Terzo, Erdogan riconosce che dopo quasi due decenni di governo il pubblico turco potrebbe semplicemente stancarsi di lui. Sebbene durante la campagna contro gli stranieri – cioè gli Stati Uniti e l’Occidente – abbia inveito contro il deterioramento dello stato dell’economia turca, per molti elettori il denaro si ferma con lui. La perdita di Istanbul, teme, rappresenterebbe un’ulteriore fessura nella sua armatura e darebbe la percezione che i suoi poteri stiano diminuendo. Alcuni turchi potrebbero interpretare la perdita come l’inizio della fine per lui. Nel 2017, avrebbe affermato che “se perdiamo Istanbul, perdiamo la Turchia”.
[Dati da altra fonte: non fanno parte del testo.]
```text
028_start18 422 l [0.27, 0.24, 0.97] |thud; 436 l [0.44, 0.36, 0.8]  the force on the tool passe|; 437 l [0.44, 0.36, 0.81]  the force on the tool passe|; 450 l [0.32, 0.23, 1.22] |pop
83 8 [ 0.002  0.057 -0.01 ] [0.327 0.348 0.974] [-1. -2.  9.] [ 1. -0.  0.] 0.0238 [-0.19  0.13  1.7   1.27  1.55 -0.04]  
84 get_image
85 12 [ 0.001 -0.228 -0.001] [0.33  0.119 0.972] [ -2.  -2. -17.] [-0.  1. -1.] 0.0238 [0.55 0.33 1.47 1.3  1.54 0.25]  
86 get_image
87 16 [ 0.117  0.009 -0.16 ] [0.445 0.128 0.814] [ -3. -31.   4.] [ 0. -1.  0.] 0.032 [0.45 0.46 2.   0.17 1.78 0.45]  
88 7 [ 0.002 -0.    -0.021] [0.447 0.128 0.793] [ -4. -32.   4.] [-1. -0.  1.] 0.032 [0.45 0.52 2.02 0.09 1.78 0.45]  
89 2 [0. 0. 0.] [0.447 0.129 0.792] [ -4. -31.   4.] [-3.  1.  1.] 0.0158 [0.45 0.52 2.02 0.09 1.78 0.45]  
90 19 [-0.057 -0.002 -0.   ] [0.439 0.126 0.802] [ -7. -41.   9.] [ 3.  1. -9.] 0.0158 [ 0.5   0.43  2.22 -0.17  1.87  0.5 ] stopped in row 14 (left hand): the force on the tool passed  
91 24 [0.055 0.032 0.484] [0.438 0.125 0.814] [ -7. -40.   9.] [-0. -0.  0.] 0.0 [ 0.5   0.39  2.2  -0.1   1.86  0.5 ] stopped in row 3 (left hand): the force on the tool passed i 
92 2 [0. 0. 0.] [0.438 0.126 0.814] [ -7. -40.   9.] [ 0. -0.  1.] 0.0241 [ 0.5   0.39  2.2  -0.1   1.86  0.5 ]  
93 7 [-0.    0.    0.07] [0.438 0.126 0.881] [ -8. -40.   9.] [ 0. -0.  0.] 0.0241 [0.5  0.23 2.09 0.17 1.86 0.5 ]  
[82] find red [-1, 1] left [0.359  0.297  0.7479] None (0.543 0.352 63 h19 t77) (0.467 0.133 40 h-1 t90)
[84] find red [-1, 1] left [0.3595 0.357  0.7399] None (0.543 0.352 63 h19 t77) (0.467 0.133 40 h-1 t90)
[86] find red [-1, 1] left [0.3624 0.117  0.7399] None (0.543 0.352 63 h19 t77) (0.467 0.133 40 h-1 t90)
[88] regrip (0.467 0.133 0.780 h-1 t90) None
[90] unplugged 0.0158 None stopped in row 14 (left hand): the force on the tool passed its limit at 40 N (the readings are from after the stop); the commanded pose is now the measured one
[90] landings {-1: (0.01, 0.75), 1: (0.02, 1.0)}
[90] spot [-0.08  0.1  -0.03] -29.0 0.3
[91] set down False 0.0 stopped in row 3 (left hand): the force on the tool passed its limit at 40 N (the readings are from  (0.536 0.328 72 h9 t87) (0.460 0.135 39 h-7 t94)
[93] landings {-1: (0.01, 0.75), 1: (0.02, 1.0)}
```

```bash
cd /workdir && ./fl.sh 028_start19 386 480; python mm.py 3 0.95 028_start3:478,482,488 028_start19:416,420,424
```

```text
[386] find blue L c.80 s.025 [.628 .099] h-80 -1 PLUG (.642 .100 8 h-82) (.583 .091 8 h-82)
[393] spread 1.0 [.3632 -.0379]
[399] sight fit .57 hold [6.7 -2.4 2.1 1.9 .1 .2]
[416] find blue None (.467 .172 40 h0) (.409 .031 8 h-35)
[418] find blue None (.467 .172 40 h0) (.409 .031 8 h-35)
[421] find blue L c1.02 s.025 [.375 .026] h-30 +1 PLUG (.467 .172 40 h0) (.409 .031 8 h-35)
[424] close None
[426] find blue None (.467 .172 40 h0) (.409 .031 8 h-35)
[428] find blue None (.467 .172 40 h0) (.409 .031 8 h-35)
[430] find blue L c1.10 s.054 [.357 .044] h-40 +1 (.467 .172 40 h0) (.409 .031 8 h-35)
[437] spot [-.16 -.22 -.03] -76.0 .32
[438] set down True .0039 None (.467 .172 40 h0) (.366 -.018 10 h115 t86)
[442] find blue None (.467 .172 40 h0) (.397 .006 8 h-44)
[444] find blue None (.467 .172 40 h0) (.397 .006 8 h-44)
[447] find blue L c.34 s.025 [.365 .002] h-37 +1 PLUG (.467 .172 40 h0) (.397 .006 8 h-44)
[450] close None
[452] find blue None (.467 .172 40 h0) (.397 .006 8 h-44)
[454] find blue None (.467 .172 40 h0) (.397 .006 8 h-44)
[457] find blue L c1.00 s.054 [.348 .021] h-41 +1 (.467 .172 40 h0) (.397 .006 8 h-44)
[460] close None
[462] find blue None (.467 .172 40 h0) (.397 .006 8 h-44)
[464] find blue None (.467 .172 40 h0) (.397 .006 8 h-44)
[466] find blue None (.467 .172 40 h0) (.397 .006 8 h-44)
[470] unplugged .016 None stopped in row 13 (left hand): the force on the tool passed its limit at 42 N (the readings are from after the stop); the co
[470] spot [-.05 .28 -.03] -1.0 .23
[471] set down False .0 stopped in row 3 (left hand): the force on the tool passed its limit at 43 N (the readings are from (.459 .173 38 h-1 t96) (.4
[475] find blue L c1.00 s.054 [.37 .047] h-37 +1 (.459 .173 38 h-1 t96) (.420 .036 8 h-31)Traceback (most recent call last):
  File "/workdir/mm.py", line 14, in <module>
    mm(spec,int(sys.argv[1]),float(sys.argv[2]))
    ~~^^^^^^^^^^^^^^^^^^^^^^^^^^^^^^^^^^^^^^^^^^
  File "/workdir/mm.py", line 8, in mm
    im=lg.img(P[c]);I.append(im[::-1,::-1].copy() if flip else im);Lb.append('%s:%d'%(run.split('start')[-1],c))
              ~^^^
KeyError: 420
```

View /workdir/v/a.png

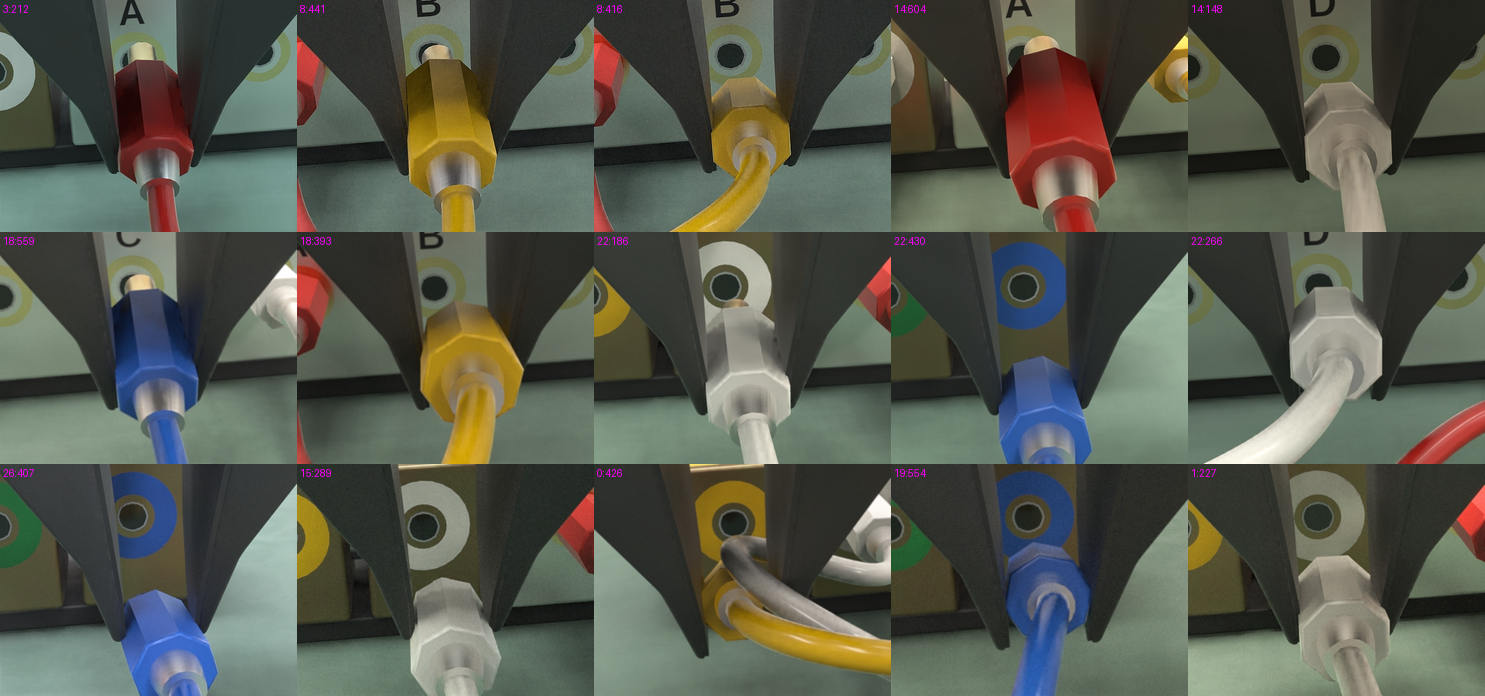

Alla base di tutti questi problemi c’è il fatto che Erdogan ha trasformato la Turchia in un sistema autoritario di una sola persona in cui tutte le istituzioni sono sotto il suo controllo. Le istituzioni statali rispondono solo ai suoi capricci; peggio ancora, la magistratura indipendente e la sua garanzia dello Stato di diritto sono state demolite. Ora esistono due sistemi giudiziari paralleli: uno per gli amici e i sostenitori di Erdogan e uno per tutti gli altri. Chiunque non piaccia a Erdogan finisce in prigione con accuse inventate; tra loro ci sono molti intellettuali – la Turchia ha la particolarità di essere il più grande carceriere di giornalisti. Un singolo tweet, soprattutto se riguarda un caso di lesa maestà, può farti finire in galera. Erdogan era circondato durante il primo decennio del suo governo da altri principi fondatori del partito, ma li ha sistematicamente eliminati. Invece, si è circondato di adulatori che non osano sfidarlo. Ha quindi perso i servizi di persone che potevano fungere da cassa di risonanza. L’acume politico che ha mostrato tra il 2002 e circa il 2010 è quasi scomparso. È diventato un altro despota ordinario, tranne uno che è a capo di un membro importante e potenzialmente instabile dell’alleanza occidentale. Erdogan rimpiangerà amaramente la sua decisione di ribaltare le elezioni di Istanbul, principalmente perché dimostra che sta perdendo il potere e corre spaventato. È terrorizzato da qualsiasi potenziale mobilitazione della società civile. La sua paranoia lo porta a vedere complotti ovunque e ad eliminare incessantemente la burocrazia, i militari e la società dai nemici reali ma per lo più immaginari. La conseguenza non intenzionale delle elezioni di Istanbul sarà la lenta ma costante evoluzione di nuove forme di opposizione al regime. Il sistema elettorale turco è sempre stato considerato come una delle poche istituzioni integre del paese; i governi precedenti, parzialmente o totalmente democratici, non hanno mai rischiato un intervento così diretto nei risultati delle elezioni. Con una buona ragione: se le persone perdono la fiducia nelle elezioni, ricorreranno a forme alternative di opposizione. Un regime, soprattutto uno ancora insediato nelle istituzioni occidentali, che non offre vie per un vero dissenso in mezzo al peggioramento delle condizioni economiche finirà per dare origine a una rivolta. Quando arriverà la primavera turca, Erdogan potrà incolpare solo se stesso.